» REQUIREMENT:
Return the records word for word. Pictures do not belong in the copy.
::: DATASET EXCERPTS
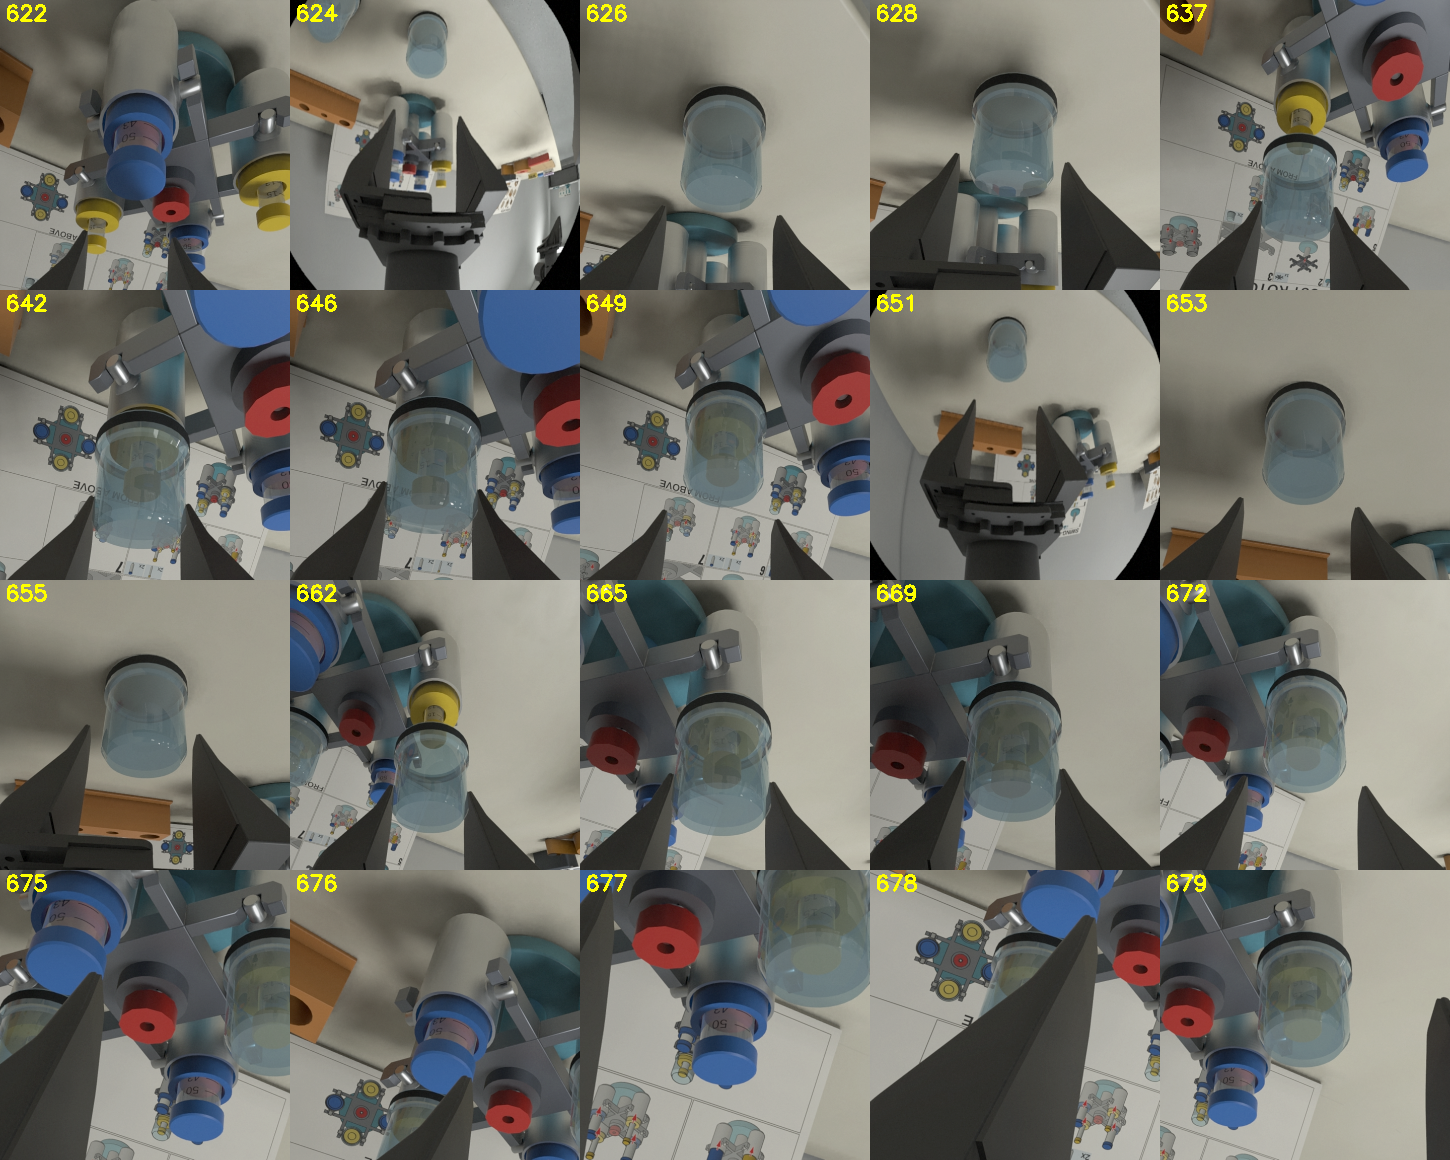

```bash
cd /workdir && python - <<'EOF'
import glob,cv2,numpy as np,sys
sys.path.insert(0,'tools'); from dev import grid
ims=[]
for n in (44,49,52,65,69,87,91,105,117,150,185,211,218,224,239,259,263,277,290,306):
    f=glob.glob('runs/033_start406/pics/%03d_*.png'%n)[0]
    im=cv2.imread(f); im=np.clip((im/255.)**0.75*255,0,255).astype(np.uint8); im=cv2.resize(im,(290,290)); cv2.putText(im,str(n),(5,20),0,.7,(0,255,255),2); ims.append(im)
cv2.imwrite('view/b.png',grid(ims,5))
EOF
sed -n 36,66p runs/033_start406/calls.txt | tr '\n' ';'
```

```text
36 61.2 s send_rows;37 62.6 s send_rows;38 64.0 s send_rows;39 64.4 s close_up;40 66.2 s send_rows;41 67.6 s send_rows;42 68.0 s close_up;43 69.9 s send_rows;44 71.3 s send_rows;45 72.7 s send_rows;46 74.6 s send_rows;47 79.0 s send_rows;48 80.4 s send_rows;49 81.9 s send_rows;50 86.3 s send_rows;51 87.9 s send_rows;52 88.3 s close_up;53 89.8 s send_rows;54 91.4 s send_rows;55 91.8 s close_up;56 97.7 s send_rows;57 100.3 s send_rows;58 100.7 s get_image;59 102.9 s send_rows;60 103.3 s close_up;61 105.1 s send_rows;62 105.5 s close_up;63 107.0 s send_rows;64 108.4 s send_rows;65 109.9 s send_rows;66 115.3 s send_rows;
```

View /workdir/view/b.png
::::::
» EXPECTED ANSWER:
```bash
cd /workdir && python - <<'EOF'
import glob,cv2,numpy as np,sys
sys.path.insert(0,'tools'); from dev import grid
ims=[]
for n in (44,49,52,65,69,87,91,105,117,150,185,211,218,224,239,259,263,277,290,306):
    f=glob.glob('runs/033_start406/pics/%03d_*.png'%n)[0]
    im=cv2.imread(f); im=np.clip((im/255.)**0.75*255,0,255).astype(np.uint8); im=cv2.resize(im,(290,290)); cv2.putText(im,str(n),(5,20),0,.7,(0,255,255),2); ims.append(im)
cv2.imwrite('view/b.png',grid(ims,5))
EOF
sed -n 36,66p runs/033_start406/calls.txt | tr '\n' ';'
```

```text
36 61.2 s send_rows;37 62.6 s send_rows;38 64.0 s send_rows;39 64.4 s close_up;40 66.2 s send_rows;41 67.6 s send_rows;42 68.0 s close_up;43 69.9 s send_rows;44 71.3 s send_rows;45 72.7 s send_rows;46 74.6 s send_rows;47 79.0 s send_rows;48 80.4 s send_rows;49 81.9 s send_rows;50 86.3 s send_rows;51 87.9 s send_rows;52 88.3 s close_up;53 89.8 s send_rows;54 91.4 s send_rows;55 91.8 s close_up;56 97.7 s send_rows;57 100.3 s send_rows;58 100.7 s get_image;59 102.9 s send_rows;60 103.3 s close_up;61 105.1 s send_rows;62 105.5 s close_up;63 107.0 s send_rows;64 108.4 s send_rows;65 109.9 s send_rows;66 115.3 s send_rows;
```

View /workdir/view/b.png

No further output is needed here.